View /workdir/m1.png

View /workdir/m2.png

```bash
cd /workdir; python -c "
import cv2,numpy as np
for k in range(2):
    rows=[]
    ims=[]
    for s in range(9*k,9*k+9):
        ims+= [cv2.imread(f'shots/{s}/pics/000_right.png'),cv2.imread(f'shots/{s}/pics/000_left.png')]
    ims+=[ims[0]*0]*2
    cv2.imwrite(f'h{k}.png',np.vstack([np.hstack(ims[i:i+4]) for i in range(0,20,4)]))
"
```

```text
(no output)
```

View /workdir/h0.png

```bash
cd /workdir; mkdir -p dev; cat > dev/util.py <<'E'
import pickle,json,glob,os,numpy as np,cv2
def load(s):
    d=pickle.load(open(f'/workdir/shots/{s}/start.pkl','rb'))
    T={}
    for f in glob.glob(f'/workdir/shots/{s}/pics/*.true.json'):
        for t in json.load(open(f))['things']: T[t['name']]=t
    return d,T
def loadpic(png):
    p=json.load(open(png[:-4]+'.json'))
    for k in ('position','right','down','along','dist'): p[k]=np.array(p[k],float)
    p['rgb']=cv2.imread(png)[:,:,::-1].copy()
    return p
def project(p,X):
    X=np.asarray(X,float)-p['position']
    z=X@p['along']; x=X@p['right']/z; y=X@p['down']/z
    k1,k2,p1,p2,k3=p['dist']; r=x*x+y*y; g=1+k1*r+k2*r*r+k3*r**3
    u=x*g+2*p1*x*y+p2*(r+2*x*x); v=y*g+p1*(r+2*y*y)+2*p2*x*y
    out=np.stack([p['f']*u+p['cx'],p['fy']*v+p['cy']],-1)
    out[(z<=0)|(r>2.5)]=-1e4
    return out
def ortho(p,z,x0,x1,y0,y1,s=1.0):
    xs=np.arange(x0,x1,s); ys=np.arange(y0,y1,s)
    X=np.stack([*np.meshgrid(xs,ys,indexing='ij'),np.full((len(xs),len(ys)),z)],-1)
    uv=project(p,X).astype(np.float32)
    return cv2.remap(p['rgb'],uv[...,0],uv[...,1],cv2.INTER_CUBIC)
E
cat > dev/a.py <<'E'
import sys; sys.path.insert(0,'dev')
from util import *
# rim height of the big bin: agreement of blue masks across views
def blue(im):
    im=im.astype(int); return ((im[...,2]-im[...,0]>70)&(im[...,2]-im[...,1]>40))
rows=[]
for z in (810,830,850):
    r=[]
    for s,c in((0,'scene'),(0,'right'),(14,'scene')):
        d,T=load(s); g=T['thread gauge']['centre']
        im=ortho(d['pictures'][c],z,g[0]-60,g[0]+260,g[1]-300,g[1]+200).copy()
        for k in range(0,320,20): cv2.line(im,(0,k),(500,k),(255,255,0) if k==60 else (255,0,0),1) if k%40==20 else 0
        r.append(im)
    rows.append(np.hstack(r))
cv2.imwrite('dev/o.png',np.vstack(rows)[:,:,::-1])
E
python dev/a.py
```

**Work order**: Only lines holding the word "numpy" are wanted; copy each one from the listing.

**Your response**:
import cv2,numpy as np
import pickle,json,glob,os,numpy as np,cv2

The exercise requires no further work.